自身のルーツ音楽をアップデート昇華し続ける才媛、M.I.A.の通算五作目となる『AIM』を御紹介。前作『Matangi』よりおよそ三年ぶりとなる本作、いまだに父親は見つかっていないのでしょうか(ちなみに“Matangi”とは彼女の本名であるMathangi Arulpragasamから)。M.I.A.といえば政治的、宗教的な内容から、最近では環境問題にも関心を示し活動するなど多岐に渡る才媛といった印象。噂によるとM.I.A.は本作を以って引退(音楽アルバムという形式では最後と宣ったそう)としているらしいですが、これほど強烈なアーティストが本当にそうならばなんとも残念で仕方ありません。
それでは前置きは終わらせて本題に行きましょう・・・・・・まずはトラックの制作に関しては、ほぼ全曲をM.I.A.自身が制作しているようですね。まずはM.I.A.のヨレヨレと立ち昇る抹香の煙のようなヴォーカルが妖しい「Borders」でスタート、まるで蛇でも呼び寄せ踊らせそうなスパイシーな音色も抜群の中毒性。ギコギコと砕くように鳴る弦音に、ボスボスと投下する爆弾ビートが聴き手にも風穴を開けて、その穴を通過させM.I.A.のエキゾチックなラップが共鳴する「Go Off」も面白い(制作にSkrillexとBlaqstarrが関与)。「Bird Song (Blaqstarr Remix)」はブピーブピーと草笛のような扁平なエフェクトが面白いウェスタンっぽくもある一曲で、熱っぽく乾いて静かに舞うM.I.A.の継ぎ接ぎラップがコラージュで面白い。
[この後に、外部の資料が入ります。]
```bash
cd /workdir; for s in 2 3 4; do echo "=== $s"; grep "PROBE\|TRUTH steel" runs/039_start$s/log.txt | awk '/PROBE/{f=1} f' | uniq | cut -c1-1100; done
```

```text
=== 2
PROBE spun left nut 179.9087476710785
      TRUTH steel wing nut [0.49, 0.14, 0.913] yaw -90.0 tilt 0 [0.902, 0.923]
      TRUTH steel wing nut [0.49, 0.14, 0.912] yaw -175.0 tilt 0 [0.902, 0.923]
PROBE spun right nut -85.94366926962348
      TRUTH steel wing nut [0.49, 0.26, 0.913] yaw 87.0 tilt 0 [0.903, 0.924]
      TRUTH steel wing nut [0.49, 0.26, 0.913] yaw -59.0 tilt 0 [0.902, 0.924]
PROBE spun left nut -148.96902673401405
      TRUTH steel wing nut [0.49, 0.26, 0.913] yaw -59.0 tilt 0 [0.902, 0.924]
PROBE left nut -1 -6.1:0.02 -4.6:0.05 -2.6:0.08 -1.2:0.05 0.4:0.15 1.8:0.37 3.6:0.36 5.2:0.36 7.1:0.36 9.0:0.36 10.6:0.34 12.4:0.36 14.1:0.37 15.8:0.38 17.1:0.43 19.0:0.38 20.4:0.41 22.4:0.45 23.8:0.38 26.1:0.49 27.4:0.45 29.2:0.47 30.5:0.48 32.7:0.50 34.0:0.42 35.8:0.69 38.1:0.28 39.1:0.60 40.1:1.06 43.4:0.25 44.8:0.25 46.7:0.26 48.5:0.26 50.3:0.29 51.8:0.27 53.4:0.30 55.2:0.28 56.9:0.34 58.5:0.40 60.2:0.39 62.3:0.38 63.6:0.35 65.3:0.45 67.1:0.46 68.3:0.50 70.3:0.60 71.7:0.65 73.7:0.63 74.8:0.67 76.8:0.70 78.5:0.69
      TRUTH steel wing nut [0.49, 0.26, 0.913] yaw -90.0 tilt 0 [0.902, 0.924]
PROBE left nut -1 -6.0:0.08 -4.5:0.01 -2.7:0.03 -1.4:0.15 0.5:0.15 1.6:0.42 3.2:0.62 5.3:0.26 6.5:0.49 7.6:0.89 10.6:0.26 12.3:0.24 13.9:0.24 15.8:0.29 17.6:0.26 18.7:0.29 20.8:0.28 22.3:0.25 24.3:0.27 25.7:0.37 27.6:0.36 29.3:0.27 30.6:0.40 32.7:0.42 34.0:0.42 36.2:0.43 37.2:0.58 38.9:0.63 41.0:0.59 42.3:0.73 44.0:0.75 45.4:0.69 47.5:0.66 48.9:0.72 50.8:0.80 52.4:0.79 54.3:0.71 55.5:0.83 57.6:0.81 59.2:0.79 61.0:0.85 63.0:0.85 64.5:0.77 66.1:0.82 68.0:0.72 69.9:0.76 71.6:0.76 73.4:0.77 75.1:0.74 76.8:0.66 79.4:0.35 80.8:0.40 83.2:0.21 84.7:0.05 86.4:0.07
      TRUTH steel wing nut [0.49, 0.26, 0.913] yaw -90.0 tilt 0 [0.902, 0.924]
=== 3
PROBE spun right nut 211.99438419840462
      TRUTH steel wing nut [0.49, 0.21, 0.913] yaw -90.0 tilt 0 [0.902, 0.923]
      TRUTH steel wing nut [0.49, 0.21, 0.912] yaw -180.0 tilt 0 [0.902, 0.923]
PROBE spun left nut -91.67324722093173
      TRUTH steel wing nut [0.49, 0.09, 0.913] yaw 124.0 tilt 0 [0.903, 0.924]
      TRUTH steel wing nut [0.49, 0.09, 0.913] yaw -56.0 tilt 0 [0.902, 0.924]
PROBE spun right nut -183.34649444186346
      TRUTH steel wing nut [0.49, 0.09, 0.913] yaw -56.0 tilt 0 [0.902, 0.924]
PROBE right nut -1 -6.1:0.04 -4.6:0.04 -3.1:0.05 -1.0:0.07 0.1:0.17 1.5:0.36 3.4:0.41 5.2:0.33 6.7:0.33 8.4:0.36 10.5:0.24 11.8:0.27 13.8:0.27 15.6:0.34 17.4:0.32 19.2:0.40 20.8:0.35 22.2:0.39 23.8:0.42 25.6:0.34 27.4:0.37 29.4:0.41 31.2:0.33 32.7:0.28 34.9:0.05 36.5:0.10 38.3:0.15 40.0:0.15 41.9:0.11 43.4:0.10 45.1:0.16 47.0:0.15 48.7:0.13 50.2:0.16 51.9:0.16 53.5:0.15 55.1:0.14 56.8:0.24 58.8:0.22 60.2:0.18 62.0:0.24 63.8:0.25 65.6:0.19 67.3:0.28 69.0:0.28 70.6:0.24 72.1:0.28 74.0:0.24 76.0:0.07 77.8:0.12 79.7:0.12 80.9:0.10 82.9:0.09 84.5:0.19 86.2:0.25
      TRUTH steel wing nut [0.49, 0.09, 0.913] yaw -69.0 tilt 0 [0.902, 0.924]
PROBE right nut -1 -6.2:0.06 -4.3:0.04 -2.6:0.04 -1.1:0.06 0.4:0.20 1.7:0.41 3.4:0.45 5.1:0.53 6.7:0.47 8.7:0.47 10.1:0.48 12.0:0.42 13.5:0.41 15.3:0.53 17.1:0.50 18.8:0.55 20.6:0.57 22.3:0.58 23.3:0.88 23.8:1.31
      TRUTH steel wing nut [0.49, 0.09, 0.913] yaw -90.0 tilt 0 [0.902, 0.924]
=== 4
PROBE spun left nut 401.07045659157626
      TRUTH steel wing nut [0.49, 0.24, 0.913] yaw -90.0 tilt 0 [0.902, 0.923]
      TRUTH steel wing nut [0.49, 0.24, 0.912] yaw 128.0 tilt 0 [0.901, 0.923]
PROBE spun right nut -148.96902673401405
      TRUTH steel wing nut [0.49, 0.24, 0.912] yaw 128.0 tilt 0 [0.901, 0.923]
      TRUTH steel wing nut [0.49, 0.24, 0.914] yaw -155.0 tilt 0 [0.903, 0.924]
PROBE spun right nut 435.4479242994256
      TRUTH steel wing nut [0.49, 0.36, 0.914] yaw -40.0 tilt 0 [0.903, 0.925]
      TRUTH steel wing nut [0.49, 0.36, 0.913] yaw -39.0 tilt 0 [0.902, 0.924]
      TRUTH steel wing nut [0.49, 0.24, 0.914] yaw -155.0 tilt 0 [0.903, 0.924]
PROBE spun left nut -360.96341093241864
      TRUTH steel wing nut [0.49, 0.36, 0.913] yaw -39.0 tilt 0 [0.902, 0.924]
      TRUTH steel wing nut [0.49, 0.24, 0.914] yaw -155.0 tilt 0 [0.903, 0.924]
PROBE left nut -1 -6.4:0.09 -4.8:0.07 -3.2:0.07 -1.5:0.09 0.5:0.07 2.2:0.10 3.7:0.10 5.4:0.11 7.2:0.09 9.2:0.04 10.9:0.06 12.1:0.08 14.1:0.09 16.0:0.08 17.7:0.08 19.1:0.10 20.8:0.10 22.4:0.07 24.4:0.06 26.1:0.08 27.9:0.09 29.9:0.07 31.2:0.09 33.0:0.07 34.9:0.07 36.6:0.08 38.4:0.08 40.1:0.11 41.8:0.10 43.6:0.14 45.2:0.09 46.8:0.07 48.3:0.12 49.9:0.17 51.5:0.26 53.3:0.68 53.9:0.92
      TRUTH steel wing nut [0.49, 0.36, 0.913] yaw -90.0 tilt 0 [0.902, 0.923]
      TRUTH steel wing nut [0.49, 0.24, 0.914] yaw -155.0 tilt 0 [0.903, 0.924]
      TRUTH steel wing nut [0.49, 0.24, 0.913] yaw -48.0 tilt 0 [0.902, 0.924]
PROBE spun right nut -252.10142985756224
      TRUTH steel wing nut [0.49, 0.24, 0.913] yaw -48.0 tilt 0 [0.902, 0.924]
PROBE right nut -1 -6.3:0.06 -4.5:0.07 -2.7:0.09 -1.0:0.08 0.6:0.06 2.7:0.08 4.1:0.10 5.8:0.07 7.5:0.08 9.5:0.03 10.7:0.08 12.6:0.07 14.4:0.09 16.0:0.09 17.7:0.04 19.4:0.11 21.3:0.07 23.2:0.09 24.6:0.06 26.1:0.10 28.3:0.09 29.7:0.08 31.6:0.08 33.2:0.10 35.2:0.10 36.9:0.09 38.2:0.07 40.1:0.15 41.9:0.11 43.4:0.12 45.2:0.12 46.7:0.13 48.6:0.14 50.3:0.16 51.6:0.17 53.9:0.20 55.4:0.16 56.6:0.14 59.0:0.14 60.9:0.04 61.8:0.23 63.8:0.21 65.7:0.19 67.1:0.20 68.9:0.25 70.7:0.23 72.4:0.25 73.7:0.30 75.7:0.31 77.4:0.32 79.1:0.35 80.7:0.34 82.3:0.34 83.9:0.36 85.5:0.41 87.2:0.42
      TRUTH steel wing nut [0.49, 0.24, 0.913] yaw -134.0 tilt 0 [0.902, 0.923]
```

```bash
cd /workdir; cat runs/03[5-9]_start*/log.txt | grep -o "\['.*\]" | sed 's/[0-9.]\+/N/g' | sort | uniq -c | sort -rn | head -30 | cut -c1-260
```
これまたM.I.A.のラップとヴォーカルを切り貼りしてカラフル且つ大胆にばら撒いた「Jump In」も、機械的ながらもどこか民族的で原始的なエネルギーも沸々と感じる一曲。家族がパキスタン出身であるZayn Malikが客演参加した「Freedom」(Polow Da Donが制作に関与)はインディゴブルーのような染料シンセがなんとも鮮やかで美しく、M.I.A.の奔放に風をに絡み舞い上がるようなヴォーカルに、Zayn Malikの陽光のように眩くて清涼な歌フックも重なりまさにフリーダムなミッド。ジャマイカ出身シンガーのDexta Dapsが焦げ付くほどに熱いシャウトで聴かせるフックが印象的な「Foreign Friend」は、そんな熱っぽさとは裏腹に木陰のように揺れるサウンドとM.I.A.のヴォーカルが冷感部分を作っていてクール。なんともスパイシーな音色を焙煎しながらも、電子的な音色に変換させることで発色こそ派手なれど辛味の抑えたエキゾチックチューンに仕立てられている「Finally」も、ラフにゆるふわと踊るM.I.A.のヴォーカルが蜃気楼のように聴き手を幻惑します。「A.M.P. (All My People)」ではNicki Minajにも匹敵するベチンベチンと鞭打つような力強くしなやかなラップで、インド音楽をザクザクに裂いたようなエッヂーな感触で特攻します。続いてもインド音楽のような音色が充満するターメリックアッパー「Ali R U OK?」(BlaqstarrとRichard Xも制作関与)も、そういう民族音楽的なトラックをぶった切ってチョップして妙なコラージュ感を出し、M.I.A.の念仏のように唱えるヴォーカルが踊り薫るという異国情緒とエキセントリックさがグッド。垂直に振り下ろすようなM.I.A.のラップが鼓膜をゴンゴンと打つ「Visa」もエキゾチック、香辛料をドバドバと入れたようなスパイシーなアッパーで、ピリピリ来そうなビートの中でくねくねとラップして魅せるマハラジャ感。サイレン音と泡のように弾け飛ぶビートが四方八方に降り注ぎ、その中でリフレインを多用しもう言葉の氾濫で聴き手を飲み込む「Fly Pirate」も奇天烈でいて愛しやすい。M.I.A.なりのトロピカル風味という味わいで癖のあるスウィートさがたまらない「Survivor」(Justusが制作関与)は、まるで陽の光を照らし返す海原のような粒々の煌めきが美しく、そこにM.I.A.のまったりとリラックスして溶け出す甘美なヴォーカルが飴色で美しい。とここまでが本編の内容で、ここからは豪華盤のみの追加曲となります。まずは盟友であるDiploが新たに手を施した「Bird Song (Diplo Remix)」、いかにもDiploらしい雑多ながらもその中で鋭角を見出し独特な輝きを乱反射させるゴツゴツアッパー。Rihannaのお株を奪いそうな「The New International Sound (Pt. 2)」はSurkinが制作を担当、ダークでサイケなメロディをマーブルさせた黒光り先鋭的トラックに、濃厚スパイシーなM.I.A.のヴォーカルがねっとりと絡み回すのが中毒性抜群。剣と剣がキンキンとぶつかる音をメロディに取り入れた「Swords」、んぱんぱと呼吸を発してリズムに練り上げたような軟体アッパー「Talk」、海底に眠る金銀財宝のような濡れた煌めきを漂わせる「Platforms」と、どれもがM.I.A.にしか出来ないスパイス調合で美味。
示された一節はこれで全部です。